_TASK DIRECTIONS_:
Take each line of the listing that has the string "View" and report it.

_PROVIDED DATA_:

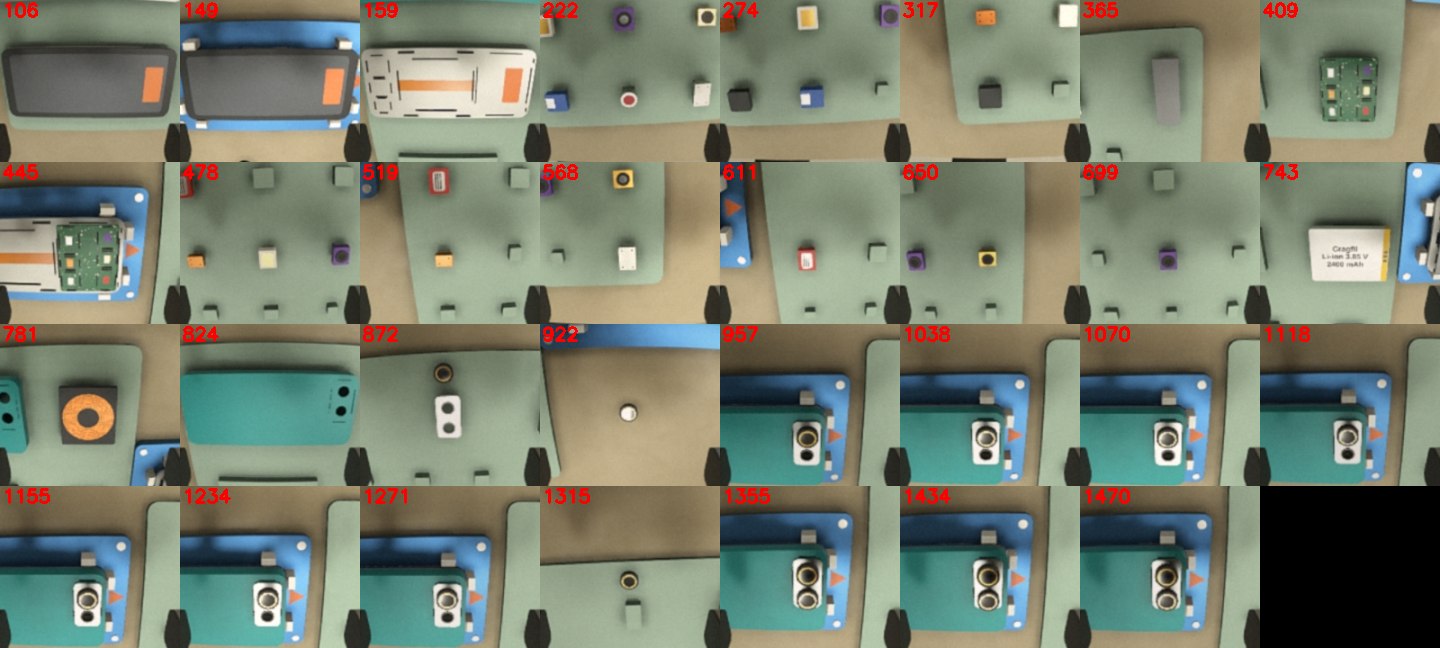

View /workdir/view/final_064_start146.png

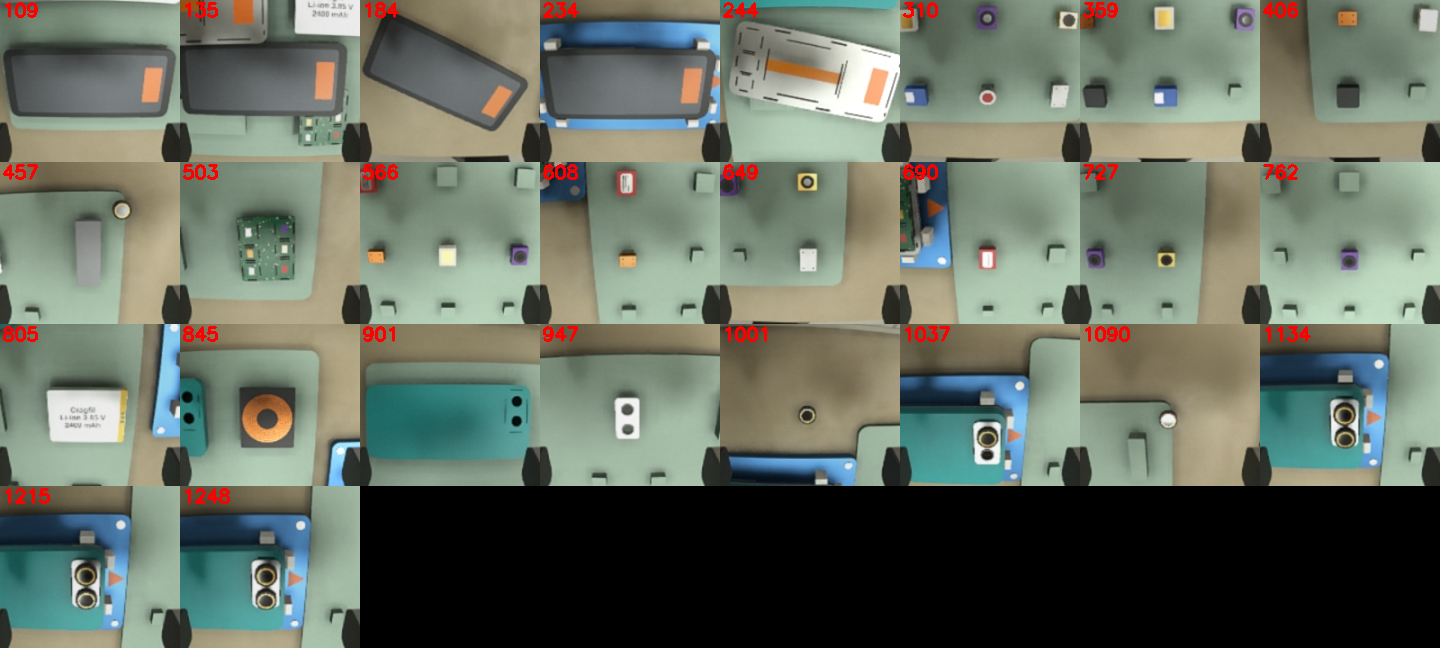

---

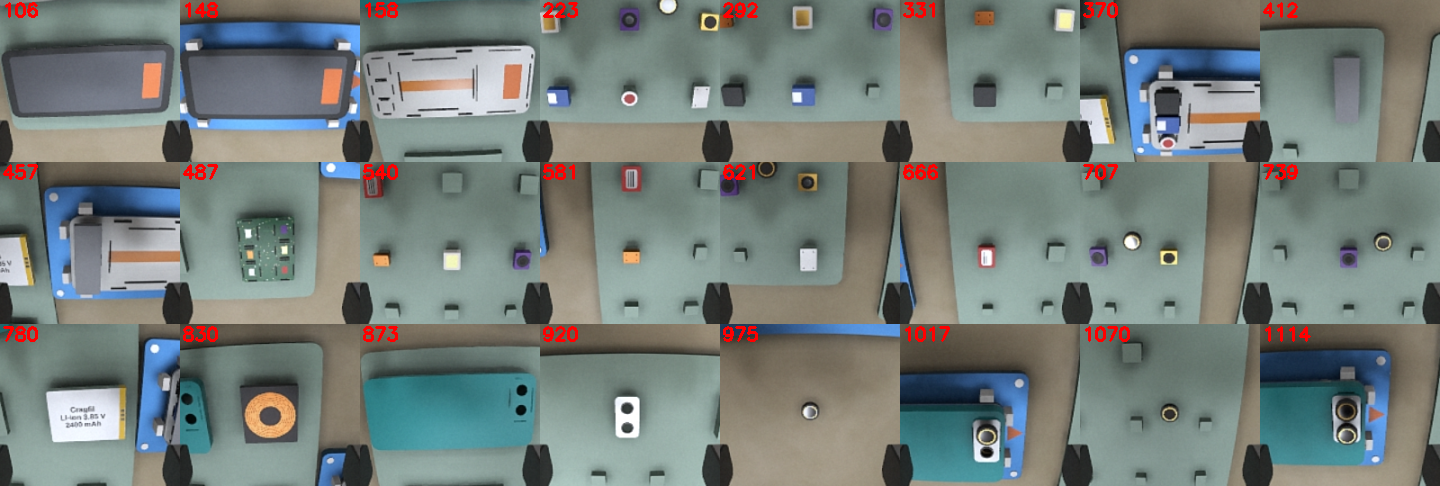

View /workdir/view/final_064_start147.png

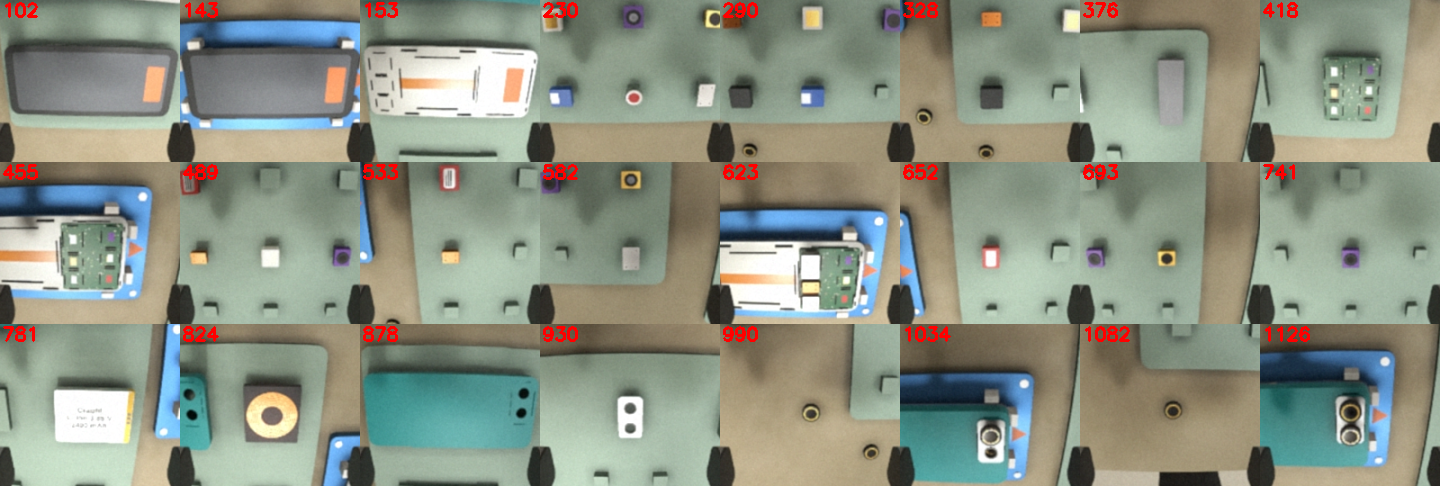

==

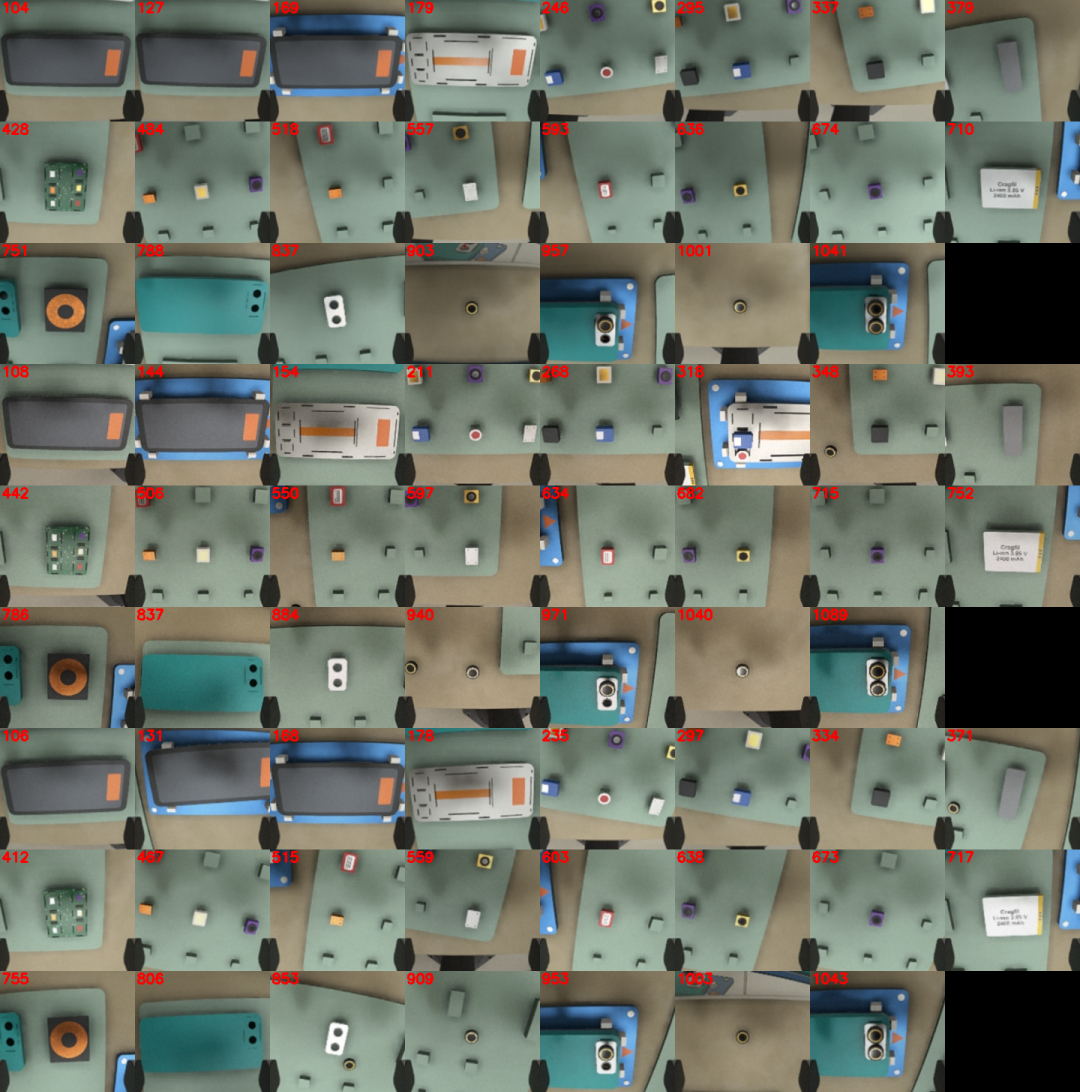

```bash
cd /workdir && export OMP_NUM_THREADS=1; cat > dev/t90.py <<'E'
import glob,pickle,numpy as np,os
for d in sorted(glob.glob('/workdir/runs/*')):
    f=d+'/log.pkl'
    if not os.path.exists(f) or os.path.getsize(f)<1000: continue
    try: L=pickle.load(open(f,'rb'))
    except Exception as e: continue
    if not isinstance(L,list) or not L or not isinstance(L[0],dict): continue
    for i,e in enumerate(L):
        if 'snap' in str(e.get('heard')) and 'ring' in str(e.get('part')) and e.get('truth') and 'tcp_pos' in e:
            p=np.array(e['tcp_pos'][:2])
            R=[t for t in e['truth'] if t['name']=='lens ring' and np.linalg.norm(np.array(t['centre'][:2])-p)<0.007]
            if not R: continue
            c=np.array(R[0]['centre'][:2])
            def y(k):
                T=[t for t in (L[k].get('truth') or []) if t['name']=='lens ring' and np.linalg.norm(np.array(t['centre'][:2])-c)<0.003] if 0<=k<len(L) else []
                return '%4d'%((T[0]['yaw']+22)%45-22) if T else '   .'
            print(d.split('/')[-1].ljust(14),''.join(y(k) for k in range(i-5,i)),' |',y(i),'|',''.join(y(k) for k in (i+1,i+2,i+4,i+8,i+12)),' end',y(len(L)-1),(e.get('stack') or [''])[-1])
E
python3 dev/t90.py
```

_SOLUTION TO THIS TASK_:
View /workdir/view/final_064_start146.png
View /workdir/view/final_064_start147.png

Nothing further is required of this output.